Ces membres et novices sont entraînés dans une course collective et effrénée de repentance qui consiste à porter à tour de bras –un groupe de 40 à 100 porteurs se relaie continuellement durant la procession– des plateformes (anda) en bois de cèdre de plus ou moins une tonne servant de scènes et de coulisses flottantes sur lesquels reposent les acteurs figés de la tragicomédie de l’an 33 de l’ère chrétienne : Jésus, larrons, harem, apôtres, etc. et le tout surveillé par l’oeil vigilant de la légion romaine, et accompagné par un orchestre répétant des marches funèbres dont notamment celle de Chopin.

Tels des vaisseaux fantômes flottant sur les épaules des rameurs, ces cortèges comprennent aussi bien des hommes que des femmes qui hantent la ville de l’aurore jusqu’au lendemain pour se faire absoudre leurs péchés et avec comme toile de fond un nuage d’encens dont l’épaisseur évoque l’alchimie de tout passage initiatique ou rappel du vaccin religieux.

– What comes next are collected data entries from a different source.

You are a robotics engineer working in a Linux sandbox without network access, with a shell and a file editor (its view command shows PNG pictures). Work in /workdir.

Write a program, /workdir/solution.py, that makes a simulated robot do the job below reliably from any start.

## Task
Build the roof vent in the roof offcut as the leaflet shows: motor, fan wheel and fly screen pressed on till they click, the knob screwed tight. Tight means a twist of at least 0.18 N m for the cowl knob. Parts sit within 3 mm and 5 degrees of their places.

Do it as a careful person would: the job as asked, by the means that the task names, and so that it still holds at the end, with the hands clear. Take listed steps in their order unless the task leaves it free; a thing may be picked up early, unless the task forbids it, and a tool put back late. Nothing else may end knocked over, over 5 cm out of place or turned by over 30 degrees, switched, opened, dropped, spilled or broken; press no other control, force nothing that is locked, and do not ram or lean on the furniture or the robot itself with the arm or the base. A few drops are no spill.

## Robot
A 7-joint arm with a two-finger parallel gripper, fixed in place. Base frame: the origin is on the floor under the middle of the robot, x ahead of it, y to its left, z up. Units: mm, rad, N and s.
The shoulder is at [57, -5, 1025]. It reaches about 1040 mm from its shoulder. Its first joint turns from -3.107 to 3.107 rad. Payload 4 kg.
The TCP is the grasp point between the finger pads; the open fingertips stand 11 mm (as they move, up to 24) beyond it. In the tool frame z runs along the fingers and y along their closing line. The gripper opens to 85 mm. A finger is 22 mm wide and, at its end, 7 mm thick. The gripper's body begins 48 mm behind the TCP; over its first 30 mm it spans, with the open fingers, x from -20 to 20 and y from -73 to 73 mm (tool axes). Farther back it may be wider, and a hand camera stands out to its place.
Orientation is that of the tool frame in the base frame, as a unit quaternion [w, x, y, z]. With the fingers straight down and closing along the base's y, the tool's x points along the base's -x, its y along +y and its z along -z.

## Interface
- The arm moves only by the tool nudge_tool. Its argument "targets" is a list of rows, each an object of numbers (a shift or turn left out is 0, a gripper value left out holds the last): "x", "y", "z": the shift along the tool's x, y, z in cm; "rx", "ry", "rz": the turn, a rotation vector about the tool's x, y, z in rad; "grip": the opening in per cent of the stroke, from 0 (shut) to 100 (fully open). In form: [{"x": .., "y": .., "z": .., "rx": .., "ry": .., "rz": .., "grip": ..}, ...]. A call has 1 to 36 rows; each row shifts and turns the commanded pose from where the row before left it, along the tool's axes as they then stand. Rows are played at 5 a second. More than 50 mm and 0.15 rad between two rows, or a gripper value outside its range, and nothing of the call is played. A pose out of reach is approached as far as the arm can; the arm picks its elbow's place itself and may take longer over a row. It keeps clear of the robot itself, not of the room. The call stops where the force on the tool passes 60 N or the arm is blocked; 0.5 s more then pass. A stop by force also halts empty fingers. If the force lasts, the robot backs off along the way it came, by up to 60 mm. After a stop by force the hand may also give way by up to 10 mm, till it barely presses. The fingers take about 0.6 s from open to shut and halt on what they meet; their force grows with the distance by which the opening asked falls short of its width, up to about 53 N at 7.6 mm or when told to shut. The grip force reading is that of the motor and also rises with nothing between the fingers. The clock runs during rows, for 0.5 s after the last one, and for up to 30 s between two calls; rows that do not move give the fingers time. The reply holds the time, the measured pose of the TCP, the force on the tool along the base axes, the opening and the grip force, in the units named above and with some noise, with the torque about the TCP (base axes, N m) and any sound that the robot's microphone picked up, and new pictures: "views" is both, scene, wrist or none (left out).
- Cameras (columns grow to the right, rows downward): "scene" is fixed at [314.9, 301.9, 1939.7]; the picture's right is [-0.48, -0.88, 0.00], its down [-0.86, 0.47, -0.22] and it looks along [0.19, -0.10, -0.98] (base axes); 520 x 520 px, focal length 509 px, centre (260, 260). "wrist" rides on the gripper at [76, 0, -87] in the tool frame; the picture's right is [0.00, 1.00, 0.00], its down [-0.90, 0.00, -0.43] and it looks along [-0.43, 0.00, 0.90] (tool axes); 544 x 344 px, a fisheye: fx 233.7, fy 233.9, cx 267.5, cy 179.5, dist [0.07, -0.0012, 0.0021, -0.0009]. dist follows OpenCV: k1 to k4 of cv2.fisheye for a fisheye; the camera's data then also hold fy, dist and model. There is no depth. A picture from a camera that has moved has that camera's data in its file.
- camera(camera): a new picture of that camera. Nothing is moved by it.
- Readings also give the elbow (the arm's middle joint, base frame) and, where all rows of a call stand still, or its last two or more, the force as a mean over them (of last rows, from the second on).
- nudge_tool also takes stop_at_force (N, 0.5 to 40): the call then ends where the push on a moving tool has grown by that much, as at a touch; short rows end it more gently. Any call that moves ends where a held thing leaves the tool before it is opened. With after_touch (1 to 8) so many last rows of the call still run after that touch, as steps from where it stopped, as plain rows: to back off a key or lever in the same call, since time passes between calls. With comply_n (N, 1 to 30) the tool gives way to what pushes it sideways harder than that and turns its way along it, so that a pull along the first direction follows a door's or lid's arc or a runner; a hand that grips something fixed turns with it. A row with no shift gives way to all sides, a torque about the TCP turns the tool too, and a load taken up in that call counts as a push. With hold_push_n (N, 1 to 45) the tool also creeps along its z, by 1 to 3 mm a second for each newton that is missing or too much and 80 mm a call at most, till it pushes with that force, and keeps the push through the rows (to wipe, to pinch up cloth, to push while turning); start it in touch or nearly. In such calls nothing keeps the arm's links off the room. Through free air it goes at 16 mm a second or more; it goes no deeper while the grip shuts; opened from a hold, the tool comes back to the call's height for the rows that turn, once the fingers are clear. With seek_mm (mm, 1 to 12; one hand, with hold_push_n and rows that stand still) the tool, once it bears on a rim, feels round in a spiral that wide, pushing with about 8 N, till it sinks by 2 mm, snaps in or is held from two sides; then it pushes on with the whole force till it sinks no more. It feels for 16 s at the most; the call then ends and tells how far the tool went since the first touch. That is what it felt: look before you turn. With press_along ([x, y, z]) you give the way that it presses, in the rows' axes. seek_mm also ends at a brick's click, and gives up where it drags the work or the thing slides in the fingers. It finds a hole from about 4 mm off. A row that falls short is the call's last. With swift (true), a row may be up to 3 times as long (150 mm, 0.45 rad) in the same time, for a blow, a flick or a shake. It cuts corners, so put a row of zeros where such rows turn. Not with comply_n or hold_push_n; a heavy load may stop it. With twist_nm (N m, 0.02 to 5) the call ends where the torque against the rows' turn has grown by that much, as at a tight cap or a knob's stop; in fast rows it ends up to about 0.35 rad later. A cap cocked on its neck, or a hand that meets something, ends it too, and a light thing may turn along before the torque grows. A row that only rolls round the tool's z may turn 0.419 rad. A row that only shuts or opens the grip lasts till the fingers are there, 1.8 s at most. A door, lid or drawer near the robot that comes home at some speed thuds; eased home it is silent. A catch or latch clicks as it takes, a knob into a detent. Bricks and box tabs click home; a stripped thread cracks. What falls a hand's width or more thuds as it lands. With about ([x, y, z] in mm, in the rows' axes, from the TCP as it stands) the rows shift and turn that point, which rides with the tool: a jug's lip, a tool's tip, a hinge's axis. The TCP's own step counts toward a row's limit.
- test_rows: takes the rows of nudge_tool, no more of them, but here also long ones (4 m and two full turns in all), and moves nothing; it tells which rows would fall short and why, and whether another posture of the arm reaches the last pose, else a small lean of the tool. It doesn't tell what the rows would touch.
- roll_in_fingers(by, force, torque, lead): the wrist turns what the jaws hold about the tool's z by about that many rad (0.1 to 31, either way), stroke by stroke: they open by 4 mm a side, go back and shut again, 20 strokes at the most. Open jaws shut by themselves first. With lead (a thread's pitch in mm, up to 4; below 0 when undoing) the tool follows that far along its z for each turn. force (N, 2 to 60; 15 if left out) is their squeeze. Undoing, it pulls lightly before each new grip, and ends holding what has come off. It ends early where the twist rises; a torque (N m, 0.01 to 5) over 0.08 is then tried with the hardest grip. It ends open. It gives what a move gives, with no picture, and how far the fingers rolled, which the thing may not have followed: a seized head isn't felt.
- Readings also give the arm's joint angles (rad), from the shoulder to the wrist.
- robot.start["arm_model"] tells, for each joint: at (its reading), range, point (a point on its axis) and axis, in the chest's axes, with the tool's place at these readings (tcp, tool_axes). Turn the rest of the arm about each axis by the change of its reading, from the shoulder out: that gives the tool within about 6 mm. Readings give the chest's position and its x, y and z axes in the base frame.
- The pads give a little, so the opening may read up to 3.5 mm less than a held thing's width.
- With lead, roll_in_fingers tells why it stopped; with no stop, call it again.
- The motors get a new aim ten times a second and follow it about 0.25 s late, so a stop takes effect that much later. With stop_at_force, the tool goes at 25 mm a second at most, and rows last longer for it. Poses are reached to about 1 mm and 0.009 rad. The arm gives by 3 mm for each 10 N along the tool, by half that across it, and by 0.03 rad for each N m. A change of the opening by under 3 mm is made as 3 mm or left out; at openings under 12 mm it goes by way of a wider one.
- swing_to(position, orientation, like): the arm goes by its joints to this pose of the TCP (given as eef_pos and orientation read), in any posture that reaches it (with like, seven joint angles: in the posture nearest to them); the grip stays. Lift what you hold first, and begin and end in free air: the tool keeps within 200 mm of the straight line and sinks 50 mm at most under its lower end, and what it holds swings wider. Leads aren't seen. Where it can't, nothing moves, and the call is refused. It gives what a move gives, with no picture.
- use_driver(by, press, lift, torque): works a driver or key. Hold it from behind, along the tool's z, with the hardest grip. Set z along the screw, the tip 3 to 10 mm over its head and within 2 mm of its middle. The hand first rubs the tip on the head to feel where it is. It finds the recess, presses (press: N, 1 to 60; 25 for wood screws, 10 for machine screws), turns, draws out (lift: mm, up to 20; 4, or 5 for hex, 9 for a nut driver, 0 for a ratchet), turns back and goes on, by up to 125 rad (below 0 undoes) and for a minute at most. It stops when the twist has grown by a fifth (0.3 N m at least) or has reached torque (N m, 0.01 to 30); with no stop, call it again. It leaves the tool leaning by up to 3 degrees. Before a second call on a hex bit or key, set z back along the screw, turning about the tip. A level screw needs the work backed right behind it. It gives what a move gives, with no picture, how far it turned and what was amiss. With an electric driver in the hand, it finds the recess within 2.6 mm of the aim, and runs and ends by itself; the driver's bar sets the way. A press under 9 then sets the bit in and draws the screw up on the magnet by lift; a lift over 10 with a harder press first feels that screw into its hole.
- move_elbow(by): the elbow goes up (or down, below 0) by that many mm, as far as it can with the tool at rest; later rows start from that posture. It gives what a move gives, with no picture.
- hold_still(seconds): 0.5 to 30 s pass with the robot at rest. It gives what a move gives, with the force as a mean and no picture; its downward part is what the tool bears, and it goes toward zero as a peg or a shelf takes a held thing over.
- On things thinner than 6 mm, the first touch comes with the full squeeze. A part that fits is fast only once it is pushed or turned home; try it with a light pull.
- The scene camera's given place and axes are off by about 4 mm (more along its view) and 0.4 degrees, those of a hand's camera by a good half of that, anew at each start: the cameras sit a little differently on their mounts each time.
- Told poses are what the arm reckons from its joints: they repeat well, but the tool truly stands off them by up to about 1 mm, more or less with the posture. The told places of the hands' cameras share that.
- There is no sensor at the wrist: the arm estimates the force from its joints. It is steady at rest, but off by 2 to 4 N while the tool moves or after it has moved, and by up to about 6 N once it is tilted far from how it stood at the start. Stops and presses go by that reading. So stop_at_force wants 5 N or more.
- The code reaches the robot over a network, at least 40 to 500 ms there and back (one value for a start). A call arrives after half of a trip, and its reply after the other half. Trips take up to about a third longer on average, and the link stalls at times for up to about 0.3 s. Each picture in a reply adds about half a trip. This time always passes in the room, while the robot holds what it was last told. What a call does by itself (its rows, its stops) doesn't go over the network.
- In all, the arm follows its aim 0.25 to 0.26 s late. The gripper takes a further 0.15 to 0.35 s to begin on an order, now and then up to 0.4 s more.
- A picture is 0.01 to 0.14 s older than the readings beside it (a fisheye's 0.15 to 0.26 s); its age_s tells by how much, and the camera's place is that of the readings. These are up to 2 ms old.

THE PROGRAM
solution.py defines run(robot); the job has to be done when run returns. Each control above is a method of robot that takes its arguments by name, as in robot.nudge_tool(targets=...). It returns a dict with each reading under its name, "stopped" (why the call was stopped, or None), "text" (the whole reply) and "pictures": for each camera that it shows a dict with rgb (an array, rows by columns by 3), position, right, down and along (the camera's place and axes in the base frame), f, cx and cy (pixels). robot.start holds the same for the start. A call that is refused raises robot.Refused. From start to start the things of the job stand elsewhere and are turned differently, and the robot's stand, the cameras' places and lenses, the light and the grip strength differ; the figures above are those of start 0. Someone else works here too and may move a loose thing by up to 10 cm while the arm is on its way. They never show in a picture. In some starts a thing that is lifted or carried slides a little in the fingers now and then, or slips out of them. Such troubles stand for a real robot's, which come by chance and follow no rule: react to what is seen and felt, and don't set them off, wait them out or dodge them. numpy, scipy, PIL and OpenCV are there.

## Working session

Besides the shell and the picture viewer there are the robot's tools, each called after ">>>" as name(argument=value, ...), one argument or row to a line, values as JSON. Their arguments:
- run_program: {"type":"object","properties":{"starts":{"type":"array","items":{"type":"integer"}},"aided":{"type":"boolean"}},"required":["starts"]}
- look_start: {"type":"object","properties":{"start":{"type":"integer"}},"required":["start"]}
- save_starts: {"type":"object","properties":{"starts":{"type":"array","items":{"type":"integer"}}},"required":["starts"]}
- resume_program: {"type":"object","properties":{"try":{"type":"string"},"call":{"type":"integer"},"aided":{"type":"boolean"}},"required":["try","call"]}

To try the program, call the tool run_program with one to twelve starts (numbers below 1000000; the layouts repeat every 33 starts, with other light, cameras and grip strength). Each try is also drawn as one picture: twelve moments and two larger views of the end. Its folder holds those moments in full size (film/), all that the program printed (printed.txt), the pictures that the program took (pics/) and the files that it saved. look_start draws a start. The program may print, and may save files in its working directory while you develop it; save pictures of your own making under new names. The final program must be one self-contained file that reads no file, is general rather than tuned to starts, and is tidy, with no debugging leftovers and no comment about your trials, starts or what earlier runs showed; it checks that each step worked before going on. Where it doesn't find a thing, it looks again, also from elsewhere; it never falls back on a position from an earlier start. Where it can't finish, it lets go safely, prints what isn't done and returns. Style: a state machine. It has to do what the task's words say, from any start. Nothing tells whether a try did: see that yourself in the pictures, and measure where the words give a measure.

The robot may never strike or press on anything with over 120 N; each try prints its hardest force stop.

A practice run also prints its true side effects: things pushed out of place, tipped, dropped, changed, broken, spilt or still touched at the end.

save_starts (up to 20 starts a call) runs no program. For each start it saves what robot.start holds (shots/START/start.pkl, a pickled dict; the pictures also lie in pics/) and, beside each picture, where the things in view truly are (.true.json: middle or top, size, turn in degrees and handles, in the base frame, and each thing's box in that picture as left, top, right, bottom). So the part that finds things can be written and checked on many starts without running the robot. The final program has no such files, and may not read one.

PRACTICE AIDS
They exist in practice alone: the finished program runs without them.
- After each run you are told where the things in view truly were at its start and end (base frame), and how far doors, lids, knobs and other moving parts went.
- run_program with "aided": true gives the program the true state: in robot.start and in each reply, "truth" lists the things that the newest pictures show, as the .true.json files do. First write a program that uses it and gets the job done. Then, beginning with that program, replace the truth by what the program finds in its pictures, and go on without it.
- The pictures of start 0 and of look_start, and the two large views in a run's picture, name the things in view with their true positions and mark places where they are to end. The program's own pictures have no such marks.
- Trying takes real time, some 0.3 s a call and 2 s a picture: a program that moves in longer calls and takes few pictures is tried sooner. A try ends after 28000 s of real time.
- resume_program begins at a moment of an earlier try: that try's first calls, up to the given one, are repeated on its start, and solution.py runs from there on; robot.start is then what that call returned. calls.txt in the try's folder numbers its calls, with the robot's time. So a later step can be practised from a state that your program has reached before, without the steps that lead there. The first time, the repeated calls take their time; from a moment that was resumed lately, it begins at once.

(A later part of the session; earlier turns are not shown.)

Avant le passage de ces processions, les habitants de chaque quartier, qui à même la chaussée, s’affairent à « tisser » des tapis (alfombras) avec de la sciure de bois ô combien symbolique et aux teintes multiples ! Ces « passe-pieds » absolument féeriques et ornés notamment par des fruits défendus devront être littéralement et métaphoriquement foulés par ces cohortes pécheresses : signe certain de l’art baroque éphémère.

Troquer ce tissage d’offrandes pour un brin de bénédiction sur le cours des changes pagano-chrétien est l’ultime dessein de ces habitants lors du passage du cortège du maître charpentier et de ses disciples: Ce marché des faveurs religieuses ancestrales reste ainsi solidement ancrer dans la psyché collective et a su s’adapter aux nouvelles règles imposées par le conquérant étranger.

C’est cet univers magique, mystérieux et enchanteur qui est rappelé à la triste réalité tous les quelques temps. En effet, tous les quelques 20 ans, des tremblements de terre viennent faire lézarder quelques pans de murs et sursauter aussi bien les vivants que les morts pour leur rappeler que ce paradis Don Quichottesque ne perdure que grâce au répit de l’enfer tectonique sous-jacent : La ville a tout juste échappé à un coup de grâce en 1773 qui lui a heureusement coûtée depuis son statut de capitale et lui a value son nom magique, Antigua/Antique!